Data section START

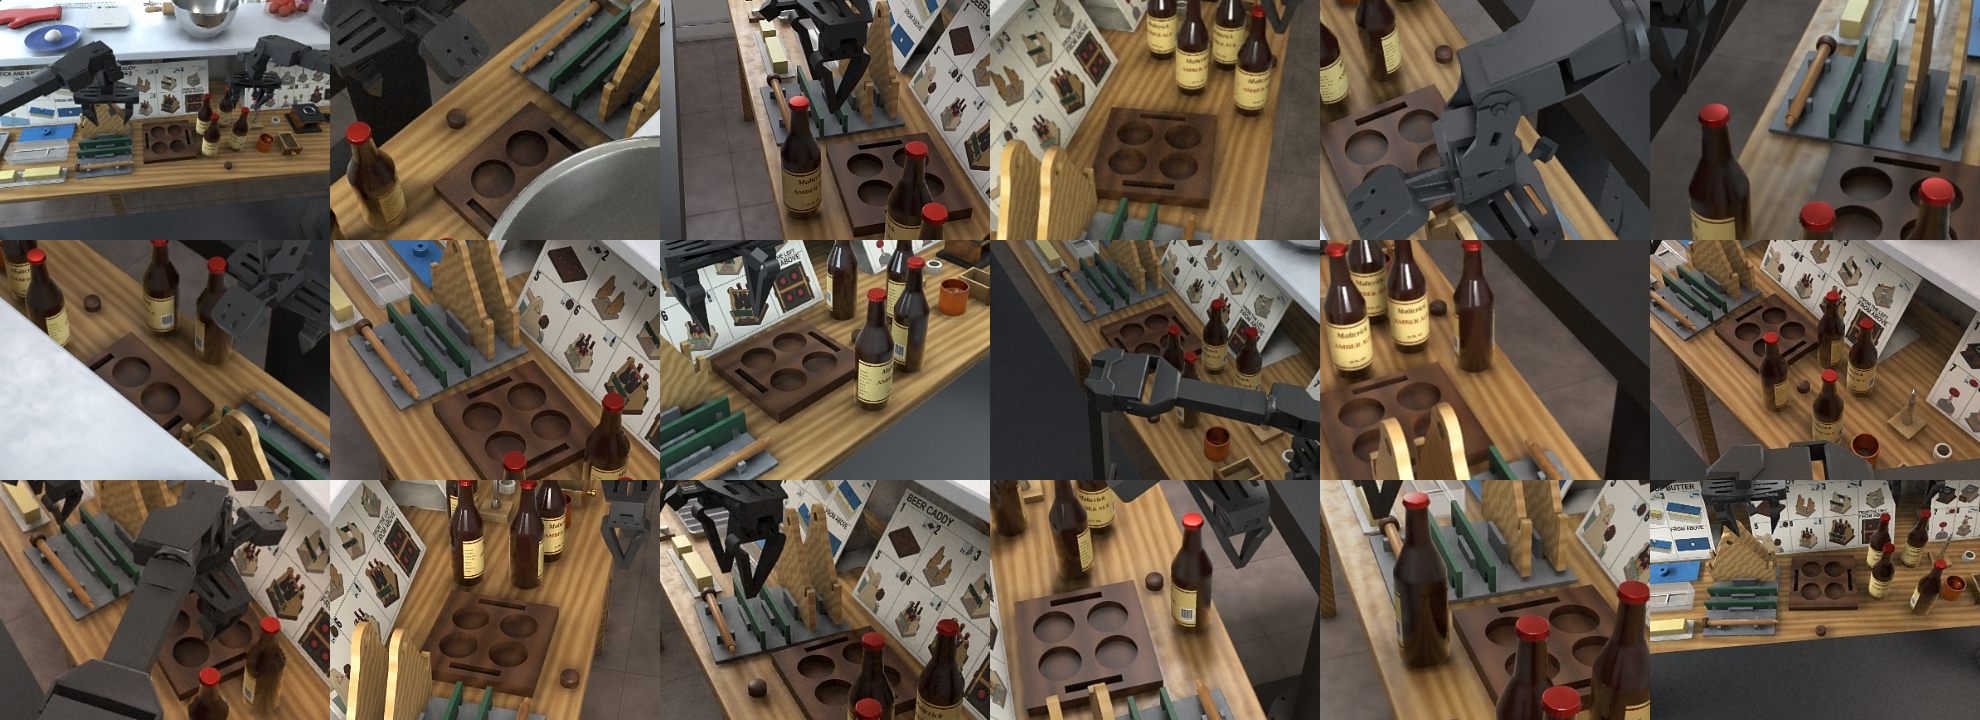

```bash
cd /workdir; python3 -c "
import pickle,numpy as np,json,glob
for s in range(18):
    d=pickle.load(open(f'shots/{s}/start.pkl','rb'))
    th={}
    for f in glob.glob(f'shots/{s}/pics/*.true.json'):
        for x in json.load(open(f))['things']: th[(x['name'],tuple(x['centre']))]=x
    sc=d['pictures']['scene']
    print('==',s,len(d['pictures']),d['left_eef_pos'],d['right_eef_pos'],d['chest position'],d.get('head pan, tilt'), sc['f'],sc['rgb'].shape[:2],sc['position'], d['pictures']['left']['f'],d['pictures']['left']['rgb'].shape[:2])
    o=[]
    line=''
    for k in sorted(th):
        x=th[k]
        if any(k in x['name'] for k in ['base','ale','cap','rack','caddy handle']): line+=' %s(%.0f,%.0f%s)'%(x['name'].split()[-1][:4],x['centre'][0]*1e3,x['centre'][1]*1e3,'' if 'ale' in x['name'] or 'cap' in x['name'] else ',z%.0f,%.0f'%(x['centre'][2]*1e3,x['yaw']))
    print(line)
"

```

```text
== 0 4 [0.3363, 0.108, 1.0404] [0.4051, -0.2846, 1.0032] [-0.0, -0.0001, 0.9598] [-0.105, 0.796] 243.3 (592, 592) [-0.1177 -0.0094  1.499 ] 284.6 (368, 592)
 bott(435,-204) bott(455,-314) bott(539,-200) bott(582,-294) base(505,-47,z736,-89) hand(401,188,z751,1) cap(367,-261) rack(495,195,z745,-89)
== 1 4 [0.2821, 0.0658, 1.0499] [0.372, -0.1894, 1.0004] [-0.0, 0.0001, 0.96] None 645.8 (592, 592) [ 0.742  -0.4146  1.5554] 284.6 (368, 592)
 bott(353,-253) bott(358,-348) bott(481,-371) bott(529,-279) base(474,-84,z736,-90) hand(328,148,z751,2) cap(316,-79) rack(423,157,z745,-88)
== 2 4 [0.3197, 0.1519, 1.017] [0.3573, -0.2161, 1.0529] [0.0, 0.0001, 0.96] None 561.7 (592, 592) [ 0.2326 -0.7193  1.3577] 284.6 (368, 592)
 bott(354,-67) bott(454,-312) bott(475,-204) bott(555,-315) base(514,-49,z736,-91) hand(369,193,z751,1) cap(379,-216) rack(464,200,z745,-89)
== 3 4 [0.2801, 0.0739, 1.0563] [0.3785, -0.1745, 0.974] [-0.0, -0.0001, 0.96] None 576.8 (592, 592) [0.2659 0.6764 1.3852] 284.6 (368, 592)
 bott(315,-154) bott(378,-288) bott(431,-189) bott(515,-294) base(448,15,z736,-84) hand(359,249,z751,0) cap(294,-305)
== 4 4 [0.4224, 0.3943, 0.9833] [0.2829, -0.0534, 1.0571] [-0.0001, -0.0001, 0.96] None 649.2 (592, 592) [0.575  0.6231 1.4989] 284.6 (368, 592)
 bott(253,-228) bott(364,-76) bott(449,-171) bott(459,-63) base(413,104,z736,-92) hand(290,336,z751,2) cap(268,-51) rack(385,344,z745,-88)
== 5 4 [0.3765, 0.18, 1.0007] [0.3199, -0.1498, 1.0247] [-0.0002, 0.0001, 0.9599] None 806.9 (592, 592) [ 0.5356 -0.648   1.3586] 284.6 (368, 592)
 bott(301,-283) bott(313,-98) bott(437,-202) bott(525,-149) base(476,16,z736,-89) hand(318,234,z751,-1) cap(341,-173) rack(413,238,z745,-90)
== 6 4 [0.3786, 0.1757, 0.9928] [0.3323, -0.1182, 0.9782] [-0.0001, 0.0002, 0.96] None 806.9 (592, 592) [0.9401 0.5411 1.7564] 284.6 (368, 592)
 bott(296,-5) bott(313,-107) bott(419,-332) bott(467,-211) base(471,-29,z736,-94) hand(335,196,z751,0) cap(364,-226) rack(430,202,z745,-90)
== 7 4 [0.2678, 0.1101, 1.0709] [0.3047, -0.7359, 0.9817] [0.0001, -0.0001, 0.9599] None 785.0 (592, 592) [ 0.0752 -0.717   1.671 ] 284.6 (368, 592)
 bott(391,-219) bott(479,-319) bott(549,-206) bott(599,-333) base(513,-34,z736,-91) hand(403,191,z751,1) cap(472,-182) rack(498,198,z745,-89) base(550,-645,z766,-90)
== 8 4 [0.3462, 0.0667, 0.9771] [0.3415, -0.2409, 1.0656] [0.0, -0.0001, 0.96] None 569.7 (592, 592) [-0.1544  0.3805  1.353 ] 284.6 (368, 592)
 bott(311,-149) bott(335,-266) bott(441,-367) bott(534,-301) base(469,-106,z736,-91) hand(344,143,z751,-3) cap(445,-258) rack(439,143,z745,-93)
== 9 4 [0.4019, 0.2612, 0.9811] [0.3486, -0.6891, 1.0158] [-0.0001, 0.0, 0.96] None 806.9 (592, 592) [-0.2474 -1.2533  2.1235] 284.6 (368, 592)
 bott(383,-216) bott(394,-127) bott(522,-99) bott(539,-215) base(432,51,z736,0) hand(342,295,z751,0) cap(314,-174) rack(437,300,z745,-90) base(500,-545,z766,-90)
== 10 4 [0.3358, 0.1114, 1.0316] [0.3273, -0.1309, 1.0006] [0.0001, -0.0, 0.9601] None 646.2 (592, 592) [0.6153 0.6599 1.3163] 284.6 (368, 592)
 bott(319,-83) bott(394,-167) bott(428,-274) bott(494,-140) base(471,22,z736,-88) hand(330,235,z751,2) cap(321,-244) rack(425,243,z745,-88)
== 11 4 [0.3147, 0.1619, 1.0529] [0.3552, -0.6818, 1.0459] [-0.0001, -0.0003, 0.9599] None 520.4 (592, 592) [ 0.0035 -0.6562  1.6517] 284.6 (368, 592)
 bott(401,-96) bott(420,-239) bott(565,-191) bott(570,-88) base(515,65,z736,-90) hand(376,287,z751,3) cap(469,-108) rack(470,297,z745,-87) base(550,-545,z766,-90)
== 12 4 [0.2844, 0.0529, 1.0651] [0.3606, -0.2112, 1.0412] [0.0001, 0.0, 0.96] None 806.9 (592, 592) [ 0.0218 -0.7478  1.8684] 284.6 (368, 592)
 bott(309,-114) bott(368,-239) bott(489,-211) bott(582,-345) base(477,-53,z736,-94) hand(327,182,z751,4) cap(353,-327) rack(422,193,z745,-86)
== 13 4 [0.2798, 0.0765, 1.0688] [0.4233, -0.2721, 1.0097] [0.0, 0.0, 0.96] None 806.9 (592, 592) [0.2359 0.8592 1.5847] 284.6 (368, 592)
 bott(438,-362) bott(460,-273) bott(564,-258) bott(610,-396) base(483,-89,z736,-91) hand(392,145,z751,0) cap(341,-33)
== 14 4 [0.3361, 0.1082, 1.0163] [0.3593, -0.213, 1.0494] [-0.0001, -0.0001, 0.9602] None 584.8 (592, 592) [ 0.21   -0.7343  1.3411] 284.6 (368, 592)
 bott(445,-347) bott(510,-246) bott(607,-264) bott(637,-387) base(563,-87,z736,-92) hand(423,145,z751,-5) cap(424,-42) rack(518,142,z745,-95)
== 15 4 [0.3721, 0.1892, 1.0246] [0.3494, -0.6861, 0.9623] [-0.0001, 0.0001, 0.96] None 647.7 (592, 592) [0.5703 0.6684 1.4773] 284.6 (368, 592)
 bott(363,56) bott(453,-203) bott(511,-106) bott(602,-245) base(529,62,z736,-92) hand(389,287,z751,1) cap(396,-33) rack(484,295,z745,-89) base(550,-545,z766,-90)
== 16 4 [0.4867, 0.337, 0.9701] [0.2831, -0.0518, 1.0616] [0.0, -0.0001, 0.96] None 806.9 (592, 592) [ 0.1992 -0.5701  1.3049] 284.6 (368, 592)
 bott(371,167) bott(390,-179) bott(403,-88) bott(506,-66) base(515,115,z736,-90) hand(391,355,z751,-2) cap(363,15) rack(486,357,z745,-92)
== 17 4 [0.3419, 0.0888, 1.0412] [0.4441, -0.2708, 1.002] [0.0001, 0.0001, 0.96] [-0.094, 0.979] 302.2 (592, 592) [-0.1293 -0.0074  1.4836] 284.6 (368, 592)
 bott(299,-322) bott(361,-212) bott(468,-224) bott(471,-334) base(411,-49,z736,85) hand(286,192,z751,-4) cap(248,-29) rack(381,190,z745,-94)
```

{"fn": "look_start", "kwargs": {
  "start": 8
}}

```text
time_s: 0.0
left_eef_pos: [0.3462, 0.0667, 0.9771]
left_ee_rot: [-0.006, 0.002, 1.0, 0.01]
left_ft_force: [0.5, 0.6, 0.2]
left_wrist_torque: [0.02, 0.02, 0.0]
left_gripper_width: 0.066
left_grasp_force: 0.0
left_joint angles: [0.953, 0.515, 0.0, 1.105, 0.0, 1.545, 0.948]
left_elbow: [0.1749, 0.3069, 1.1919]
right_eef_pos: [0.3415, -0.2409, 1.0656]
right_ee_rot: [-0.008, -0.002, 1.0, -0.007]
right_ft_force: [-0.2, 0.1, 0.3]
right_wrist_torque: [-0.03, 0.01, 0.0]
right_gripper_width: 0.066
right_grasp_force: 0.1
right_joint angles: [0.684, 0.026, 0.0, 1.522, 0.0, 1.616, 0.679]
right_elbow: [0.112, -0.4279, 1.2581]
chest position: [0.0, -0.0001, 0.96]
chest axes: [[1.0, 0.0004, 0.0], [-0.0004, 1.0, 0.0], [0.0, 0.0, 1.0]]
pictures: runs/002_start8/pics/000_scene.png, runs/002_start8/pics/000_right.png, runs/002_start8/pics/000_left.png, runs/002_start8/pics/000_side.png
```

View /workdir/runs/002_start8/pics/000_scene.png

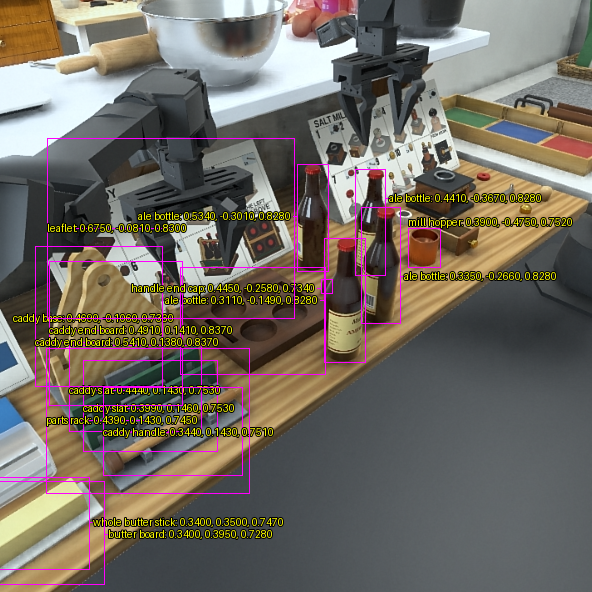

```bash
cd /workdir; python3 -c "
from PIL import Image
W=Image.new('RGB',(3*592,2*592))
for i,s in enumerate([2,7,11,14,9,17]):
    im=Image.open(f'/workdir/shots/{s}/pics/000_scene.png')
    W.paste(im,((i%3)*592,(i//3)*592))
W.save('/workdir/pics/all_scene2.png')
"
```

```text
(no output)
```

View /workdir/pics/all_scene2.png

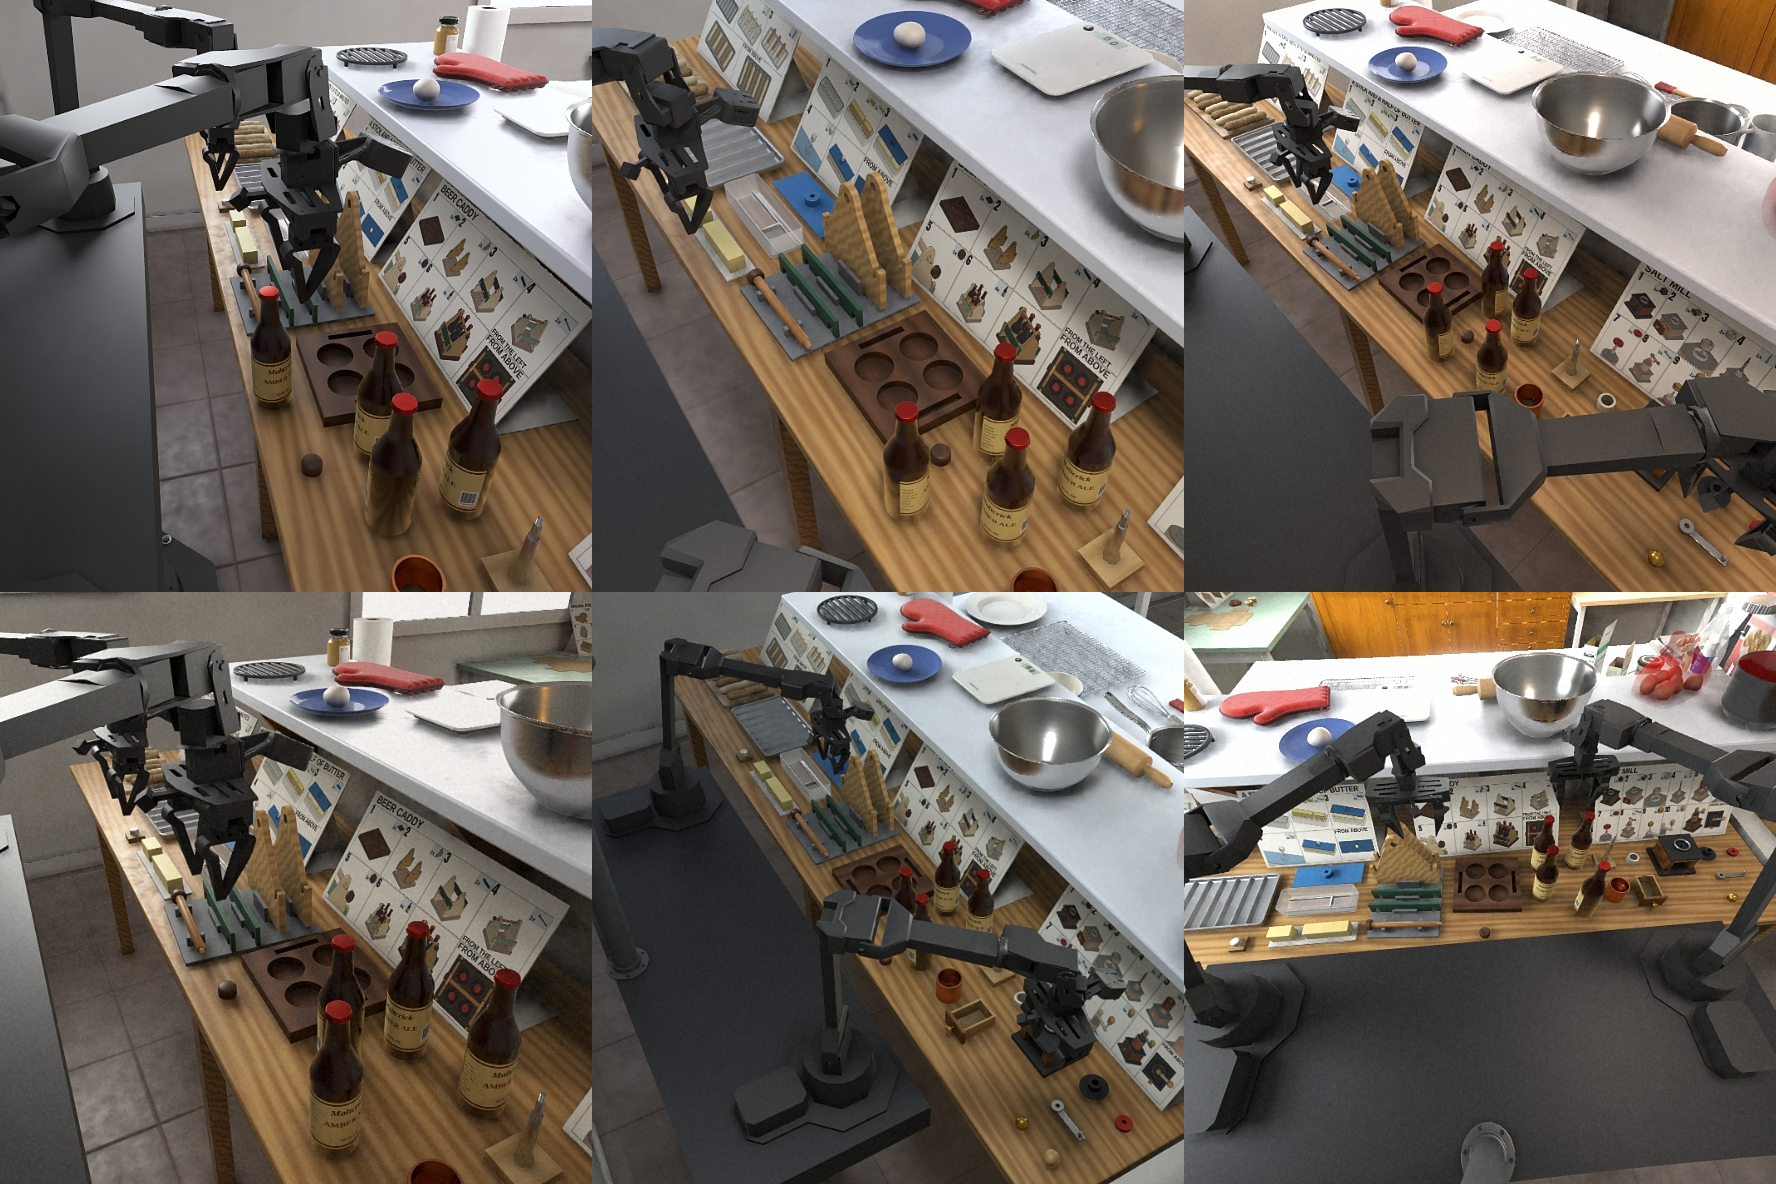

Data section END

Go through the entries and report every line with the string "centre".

        for x in json.load(open(f))['things']: th[(x['name'],tuple(x['centre']))]=x
        if any(k in x['name'] for k in ['base','ale','cap','rack','caddy handle']): line+=' %s(%.0f,%.0f%s)'%(x['name'].split()[-1][:4],x['centre'][0]*1e3,x['centre'][1]*1e3,'' if 'ale' in x['name'] or 'cap' in x['name'] else ',z%.0f,%.0f'%(x['centre'][2]*1e3,x['yaw']))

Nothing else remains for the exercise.